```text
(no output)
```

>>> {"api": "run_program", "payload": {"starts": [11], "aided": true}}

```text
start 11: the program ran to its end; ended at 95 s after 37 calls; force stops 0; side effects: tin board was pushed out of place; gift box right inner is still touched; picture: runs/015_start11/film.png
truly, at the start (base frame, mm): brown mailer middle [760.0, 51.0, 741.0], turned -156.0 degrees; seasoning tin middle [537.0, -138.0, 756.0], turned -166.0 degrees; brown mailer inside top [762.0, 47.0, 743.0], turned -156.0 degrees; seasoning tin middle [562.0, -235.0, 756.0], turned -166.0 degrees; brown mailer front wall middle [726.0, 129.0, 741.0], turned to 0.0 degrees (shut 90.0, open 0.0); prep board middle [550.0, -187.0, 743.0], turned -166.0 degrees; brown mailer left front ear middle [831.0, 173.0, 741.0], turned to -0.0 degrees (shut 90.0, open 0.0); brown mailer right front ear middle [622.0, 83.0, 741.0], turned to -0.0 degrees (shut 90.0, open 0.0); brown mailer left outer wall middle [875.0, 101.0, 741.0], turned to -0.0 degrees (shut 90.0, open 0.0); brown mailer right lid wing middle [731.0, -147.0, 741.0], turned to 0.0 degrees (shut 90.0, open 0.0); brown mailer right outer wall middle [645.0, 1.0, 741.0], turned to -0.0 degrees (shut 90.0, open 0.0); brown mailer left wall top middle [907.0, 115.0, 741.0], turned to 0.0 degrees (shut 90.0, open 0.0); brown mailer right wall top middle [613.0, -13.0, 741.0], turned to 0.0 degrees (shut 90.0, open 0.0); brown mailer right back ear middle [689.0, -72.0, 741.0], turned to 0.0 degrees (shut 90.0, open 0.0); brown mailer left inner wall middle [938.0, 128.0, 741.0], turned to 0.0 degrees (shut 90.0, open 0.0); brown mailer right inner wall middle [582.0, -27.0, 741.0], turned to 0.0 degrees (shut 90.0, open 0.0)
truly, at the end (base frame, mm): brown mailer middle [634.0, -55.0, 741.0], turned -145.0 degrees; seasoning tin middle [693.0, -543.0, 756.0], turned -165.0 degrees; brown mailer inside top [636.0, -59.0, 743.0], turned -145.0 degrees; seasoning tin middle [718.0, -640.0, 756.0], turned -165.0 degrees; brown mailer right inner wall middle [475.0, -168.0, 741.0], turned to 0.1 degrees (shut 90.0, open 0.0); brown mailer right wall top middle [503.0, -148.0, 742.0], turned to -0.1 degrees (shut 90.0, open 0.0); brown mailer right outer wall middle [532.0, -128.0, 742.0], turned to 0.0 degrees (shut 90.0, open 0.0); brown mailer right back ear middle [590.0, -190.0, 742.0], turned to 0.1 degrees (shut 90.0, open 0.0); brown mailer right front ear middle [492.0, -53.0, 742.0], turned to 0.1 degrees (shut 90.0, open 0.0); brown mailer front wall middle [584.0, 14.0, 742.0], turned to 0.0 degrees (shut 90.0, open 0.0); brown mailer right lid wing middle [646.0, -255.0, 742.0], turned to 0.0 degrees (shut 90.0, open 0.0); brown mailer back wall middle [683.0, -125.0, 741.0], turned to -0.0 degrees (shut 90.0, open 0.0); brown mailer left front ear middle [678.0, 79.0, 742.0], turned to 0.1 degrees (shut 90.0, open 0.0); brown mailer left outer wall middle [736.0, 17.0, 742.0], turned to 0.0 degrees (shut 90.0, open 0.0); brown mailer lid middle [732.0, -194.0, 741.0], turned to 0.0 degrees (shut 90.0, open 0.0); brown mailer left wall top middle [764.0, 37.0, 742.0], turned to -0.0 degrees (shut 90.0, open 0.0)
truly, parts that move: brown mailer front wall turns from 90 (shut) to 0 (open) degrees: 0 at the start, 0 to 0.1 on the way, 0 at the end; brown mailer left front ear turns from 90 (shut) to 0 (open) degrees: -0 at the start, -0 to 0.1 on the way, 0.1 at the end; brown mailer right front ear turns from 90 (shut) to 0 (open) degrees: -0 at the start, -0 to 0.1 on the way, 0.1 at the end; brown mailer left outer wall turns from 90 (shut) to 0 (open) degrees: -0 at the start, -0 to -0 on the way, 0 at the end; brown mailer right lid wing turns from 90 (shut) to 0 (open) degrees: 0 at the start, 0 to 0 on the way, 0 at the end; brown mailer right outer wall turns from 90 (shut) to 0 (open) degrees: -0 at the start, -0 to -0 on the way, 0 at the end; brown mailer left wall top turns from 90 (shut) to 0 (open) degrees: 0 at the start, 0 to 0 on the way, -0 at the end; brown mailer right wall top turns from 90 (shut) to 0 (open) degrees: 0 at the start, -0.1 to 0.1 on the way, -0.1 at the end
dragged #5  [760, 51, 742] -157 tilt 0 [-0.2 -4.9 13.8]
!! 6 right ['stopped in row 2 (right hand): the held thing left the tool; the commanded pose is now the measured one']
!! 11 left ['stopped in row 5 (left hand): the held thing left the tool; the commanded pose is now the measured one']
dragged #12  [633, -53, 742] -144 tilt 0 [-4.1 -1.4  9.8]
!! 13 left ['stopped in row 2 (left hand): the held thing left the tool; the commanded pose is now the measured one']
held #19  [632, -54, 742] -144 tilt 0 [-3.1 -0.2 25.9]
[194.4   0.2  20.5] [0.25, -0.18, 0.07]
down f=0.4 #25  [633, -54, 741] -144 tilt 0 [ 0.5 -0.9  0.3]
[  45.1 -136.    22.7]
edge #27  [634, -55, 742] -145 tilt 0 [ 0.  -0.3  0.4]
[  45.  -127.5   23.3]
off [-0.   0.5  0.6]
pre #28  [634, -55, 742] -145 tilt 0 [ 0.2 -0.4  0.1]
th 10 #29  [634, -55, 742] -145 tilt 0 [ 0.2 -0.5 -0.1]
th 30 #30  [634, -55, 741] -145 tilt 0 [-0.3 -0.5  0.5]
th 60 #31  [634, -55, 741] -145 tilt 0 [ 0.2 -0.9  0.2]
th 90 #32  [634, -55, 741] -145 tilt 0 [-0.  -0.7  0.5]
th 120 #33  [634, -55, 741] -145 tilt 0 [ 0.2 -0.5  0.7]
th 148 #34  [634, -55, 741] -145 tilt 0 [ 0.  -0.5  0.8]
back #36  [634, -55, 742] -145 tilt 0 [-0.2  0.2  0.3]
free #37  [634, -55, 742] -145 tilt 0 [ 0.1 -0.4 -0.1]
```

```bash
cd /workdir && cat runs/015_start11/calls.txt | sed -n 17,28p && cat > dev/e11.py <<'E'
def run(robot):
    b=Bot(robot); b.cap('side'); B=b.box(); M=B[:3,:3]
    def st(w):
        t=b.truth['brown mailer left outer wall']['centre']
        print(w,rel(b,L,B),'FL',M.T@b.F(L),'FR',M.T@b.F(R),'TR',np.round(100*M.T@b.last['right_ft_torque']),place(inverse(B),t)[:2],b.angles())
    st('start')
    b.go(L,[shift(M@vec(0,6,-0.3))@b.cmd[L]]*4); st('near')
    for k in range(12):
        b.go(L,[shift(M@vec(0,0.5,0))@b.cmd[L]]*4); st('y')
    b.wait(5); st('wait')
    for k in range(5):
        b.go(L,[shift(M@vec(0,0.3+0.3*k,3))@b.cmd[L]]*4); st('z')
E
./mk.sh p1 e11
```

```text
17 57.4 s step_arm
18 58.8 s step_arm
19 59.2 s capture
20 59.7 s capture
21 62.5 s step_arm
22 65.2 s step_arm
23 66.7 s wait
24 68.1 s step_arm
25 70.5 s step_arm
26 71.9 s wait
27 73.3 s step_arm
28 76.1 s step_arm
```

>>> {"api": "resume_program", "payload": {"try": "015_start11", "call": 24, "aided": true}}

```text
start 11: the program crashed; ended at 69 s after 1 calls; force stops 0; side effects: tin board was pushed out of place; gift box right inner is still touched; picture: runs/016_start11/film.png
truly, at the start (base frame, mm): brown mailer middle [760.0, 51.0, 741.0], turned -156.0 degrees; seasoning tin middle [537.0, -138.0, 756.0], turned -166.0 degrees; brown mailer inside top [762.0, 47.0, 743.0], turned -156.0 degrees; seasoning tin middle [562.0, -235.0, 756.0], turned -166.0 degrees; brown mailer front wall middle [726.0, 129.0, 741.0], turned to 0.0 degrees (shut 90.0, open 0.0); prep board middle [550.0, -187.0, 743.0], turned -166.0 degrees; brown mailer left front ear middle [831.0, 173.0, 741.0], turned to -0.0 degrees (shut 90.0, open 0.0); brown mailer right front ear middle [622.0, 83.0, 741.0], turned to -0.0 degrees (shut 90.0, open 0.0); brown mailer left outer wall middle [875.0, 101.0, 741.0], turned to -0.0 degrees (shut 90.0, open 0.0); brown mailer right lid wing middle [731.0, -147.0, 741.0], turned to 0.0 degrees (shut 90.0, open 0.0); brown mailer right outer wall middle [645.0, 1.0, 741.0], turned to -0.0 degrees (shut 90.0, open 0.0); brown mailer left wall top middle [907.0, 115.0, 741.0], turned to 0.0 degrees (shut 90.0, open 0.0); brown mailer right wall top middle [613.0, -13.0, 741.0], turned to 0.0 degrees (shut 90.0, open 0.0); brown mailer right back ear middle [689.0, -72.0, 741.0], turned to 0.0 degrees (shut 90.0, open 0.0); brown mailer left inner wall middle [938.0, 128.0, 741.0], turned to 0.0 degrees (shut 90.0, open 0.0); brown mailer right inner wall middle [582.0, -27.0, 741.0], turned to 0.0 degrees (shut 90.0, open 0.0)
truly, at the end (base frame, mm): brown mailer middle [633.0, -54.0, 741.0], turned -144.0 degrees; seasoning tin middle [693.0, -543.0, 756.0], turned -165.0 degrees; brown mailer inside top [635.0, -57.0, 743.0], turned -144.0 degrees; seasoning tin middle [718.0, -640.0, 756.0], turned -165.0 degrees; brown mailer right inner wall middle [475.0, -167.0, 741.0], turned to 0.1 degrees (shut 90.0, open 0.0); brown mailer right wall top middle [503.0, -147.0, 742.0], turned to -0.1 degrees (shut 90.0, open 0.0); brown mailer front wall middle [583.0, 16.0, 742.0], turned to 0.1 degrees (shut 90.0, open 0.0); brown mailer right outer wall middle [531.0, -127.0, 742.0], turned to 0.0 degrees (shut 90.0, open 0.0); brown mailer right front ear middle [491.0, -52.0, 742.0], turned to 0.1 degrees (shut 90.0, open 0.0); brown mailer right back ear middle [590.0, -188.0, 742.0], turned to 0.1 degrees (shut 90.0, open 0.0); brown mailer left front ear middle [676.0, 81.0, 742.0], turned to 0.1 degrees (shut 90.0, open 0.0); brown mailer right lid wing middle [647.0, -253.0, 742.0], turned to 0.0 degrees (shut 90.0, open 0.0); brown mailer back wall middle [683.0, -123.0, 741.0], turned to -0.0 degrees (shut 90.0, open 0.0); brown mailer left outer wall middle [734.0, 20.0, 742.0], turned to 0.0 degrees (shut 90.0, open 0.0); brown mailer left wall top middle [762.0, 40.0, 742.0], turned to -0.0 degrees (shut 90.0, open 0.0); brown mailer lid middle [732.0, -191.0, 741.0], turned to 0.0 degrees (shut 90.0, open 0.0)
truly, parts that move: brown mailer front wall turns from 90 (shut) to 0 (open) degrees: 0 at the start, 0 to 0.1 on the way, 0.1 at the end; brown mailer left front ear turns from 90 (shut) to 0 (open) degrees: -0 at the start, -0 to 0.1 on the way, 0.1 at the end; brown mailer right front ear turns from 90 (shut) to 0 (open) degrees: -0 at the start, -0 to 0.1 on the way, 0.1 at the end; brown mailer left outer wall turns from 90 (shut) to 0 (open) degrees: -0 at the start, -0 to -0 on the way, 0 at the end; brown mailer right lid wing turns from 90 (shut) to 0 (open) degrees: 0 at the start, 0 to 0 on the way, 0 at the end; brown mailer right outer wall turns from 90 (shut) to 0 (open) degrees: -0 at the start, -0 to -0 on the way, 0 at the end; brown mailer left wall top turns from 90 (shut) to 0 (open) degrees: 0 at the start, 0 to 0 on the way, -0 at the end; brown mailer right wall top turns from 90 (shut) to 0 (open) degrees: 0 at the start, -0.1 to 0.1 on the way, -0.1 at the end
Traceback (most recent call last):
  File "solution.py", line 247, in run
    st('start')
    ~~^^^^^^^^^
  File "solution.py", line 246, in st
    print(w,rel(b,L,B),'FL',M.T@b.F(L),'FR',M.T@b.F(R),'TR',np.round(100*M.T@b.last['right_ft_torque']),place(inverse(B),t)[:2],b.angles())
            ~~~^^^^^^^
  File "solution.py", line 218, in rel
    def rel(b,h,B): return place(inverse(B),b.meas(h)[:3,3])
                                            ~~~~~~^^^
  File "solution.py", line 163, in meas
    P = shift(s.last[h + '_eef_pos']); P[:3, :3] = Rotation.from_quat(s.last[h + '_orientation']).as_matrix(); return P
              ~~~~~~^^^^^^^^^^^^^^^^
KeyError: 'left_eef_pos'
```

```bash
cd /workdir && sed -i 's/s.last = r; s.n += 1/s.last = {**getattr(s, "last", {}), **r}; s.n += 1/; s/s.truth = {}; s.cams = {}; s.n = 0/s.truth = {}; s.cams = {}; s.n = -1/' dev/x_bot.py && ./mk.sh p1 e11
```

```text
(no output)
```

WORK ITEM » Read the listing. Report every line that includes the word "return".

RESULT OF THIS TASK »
    def rel(b,h,B): return place(inverse(B),b.meas(h)[:3,3])
    P = shift(s.last[h + '_eef_pos']); P[:3, :3] = Rotation.from_quat(s.last[h + '_orientation']).as_matrix(); return P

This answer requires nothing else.